Thursday, May 25, 2006
Catatan lima poeloeh sembilan
Kamis, 25 Mei 2006.
Semalam aku merasa geli sendiri. Tertawa, memaki diri. Terlintas ide untuk melakukan modifikasi penelitian yang sementara ku lakukan-bahkan hari ini adalah hari terakhir aku sampling untuk eksperimen kedua ku-. Idenya muncul begitu saja tanpa memperhatikan bahwa sudah sekian lama aku harus bangun subuh, bawa mobil selama 2 jam, menyebrang lautan, sesampainya kuambil boat kecil dan ke laut lagi, dikuliti matahari, sementara tanganku selalu menyisakan rasa gatal yang menyakitkan akibat ”shit of the sea” si bulu ayam laut, dan pulang bawa mobil lagi, melintasi kelam malam dan membunuh sekian juta serangga yang terperangkap di kaca mobil. Dia (si ide) tak mau mengerti betapa capeknya mataku membaca jurnal baik dalam bentuk kopian maupun dari layar laptopku. Dia tak mau peduli kalau rangkaian huruf dan kata di layar komputer dan kertas kopian selalu membayangiku saat ku pejamkan mata bahkan saat ku beranjak tidur. Namun, semua itu tak ada artinya bahkan berbalik menjadi ”eureka” bila dia datang duluan. Celakanya, dia datang pas di ujung kerjaku.

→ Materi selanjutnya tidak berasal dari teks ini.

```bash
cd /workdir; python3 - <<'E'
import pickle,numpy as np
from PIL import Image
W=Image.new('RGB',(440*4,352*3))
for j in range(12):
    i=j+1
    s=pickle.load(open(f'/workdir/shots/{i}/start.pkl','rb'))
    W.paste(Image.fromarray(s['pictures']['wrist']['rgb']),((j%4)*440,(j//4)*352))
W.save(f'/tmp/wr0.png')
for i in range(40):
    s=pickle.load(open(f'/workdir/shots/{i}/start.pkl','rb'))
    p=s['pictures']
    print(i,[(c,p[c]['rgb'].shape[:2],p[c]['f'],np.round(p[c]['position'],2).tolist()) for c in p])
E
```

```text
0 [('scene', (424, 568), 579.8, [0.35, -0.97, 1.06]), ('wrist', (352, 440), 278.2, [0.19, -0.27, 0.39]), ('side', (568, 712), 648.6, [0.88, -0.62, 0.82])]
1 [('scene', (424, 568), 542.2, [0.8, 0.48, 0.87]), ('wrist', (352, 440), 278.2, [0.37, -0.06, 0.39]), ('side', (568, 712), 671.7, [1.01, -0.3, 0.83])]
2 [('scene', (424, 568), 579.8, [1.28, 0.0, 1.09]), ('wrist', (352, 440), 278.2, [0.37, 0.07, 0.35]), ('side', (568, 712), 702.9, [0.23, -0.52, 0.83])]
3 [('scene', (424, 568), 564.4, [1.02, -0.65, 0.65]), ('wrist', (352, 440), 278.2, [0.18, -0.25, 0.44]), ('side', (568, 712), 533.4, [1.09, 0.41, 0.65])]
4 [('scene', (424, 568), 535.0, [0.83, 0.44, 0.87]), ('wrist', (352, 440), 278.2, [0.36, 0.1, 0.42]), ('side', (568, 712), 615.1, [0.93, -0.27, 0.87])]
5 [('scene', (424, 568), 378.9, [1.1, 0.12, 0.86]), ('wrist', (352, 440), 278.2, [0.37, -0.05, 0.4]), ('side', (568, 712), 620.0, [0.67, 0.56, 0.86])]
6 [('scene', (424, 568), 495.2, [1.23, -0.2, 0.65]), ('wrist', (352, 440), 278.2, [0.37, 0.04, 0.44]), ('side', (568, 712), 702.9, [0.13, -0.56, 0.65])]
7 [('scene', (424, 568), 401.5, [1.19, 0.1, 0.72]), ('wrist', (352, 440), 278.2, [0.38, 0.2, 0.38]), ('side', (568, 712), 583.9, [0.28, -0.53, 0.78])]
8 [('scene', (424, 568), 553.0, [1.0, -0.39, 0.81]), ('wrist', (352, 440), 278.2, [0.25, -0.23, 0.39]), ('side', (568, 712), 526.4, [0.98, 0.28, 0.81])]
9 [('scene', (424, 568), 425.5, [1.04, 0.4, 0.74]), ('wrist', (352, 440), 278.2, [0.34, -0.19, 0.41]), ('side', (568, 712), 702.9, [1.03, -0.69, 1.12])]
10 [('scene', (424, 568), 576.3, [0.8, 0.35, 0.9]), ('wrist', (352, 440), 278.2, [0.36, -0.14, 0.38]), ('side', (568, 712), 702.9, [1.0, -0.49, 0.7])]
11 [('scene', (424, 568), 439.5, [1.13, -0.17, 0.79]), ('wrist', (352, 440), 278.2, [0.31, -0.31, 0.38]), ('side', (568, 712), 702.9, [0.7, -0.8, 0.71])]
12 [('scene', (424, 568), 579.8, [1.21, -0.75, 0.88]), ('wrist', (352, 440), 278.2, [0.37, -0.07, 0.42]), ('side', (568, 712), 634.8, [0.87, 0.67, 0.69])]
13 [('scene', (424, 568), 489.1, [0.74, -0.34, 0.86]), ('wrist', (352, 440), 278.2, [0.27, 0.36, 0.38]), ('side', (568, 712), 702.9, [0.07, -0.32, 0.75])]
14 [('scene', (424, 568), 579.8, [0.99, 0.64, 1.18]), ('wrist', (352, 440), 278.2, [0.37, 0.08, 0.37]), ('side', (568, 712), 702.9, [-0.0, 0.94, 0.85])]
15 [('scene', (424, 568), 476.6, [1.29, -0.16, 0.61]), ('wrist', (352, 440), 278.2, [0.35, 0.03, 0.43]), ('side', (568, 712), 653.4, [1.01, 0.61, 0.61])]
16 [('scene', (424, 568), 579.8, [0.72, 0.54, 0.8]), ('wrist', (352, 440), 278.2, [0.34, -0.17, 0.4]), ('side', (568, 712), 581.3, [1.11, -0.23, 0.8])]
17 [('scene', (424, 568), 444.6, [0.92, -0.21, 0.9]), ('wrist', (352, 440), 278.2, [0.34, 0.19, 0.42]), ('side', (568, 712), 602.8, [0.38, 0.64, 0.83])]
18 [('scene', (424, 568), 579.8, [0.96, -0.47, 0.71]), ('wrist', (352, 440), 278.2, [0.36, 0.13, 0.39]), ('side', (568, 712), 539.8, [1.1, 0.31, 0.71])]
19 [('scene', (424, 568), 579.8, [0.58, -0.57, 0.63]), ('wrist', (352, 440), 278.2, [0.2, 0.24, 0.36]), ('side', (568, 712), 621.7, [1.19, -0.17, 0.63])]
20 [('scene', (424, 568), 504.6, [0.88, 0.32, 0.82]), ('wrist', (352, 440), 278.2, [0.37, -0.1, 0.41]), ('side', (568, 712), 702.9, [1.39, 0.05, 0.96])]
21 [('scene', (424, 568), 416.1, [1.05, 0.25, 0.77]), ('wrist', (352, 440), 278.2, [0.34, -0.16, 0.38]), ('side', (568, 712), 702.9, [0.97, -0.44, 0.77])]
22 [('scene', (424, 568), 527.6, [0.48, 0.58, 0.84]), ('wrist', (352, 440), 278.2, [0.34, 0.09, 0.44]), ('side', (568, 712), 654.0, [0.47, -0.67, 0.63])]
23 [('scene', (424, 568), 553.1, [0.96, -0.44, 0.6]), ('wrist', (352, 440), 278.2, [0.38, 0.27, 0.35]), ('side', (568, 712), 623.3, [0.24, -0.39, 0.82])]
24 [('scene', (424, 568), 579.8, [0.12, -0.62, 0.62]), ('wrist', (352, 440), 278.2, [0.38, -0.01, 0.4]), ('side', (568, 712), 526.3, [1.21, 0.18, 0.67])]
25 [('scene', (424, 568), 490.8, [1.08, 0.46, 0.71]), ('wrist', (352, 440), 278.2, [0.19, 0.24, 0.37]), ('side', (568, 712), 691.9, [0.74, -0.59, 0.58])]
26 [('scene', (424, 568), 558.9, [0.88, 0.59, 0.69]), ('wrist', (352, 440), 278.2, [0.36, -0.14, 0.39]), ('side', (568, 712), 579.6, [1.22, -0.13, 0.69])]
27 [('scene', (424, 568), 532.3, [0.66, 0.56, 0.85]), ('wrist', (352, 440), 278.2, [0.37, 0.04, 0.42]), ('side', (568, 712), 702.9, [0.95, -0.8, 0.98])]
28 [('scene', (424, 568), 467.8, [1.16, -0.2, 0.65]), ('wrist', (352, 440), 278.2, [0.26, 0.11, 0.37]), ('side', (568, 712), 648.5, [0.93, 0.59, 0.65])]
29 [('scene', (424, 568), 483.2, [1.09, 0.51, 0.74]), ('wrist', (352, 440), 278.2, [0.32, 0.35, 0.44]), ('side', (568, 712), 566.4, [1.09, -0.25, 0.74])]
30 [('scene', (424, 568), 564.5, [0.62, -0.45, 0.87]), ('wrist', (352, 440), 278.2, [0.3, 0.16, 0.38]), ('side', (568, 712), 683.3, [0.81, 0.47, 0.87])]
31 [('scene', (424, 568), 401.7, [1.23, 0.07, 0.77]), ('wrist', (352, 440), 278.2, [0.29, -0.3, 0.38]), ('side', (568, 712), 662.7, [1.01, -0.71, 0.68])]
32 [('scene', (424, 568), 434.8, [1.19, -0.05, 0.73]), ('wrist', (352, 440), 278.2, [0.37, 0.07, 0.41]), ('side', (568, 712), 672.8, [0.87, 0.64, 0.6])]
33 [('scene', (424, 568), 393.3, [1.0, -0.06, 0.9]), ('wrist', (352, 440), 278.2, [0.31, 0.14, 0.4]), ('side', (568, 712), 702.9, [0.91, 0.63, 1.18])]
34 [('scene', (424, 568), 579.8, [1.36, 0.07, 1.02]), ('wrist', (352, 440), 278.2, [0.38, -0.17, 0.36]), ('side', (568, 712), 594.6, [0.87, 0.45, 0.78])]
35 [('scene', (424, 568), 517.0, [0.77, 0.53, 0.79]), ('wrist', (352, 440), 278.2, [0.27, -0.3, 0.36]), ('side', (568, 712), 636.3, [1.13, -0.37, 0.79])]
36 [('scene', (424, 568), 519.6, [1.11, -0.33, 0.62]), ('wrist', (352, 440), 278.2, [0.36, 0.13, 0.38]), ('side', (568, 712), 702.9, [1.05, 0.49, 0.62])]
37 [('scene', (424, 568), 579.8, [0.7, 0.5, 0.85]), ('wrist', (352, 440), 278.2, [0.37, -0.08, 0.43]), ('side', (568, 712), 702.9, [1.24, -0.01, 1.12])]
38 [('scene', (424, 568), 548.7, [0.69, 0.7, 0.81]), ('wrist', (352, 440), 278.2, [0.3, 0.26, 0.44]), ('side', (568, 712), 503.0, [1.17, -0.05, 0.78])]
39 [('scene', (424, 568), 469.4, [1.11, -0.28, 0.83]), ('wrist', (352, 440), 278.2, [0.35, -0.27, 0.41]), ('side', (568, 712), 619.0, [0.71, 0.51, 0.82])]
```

Pagi ini, dengan berat langkah ku datang lagi di pulau, sambil mencoba menyisipkan ide yang ku dapat semalam pada langkah-kerjaku mendatang dengan data yang tersedia. Tapi sulit, kecuali bila aku harus mengulangi eksperimenku. Puas sudah ku maki diriku semalam, aku tak mau memakinya lagi. Ku biarkan diriku mendapatkan iramanya. Irama hari ini, walaupun sama dengan hari-hari lalu namun pesonanya lain.
Tuesday, May 16, 2006
Catatan lima poeloeh delapan
Senin, 15 Mei 2006.
Rossiter Park
Kalau ku bilang, “tak ada yang spesial dari Park ini”, aku naïf! Walau park di Townsville kelihatanya sama namun kesan setiap park pasti berbeda. Di park inilah tempatku melakukan jalan pagi dan jalan sore di awal kedatanganku di Townsville. Jalannya mengitari sepanjang bantaran sungai Ross River. Dia berbeda dengan Soroptimist Park, park lainnya yang sering kukunjungi dulu, yang disisi sebelahnya adalah laut. Kelebihan dari Rossiter Park adalah, kesunyiannya terasa. Tak ada gemuruh ombak, yang ada hanya cicitan burung, percikan lembut air dan semilir angin yang mengebas dedaunan pohon. Menikmati pemandangan sepasang sejoli yang bercinta diam. Hanya mimik wajah yang sering berubah. Berbeda dengan beberapa pasang burung yang berkejaran di air. Mereka tak diam, bersorak dalam cipratan air, walau juga tanpa kwek-kwek. Dan di kejauhan, dua nenek lagi bercengkerama sambil menunggangi leher patung kura-kura, maklum di sungai ini banyak ditemukan kura-kura. Kepala mereka terlihat bagaikan kepala ular keluar dari permukaan air. Sementara di sebuah dermaga kecil seorang ibu dan anaknya asyik memberi makan burung dan bebek. Wow.. betapa mengesankan.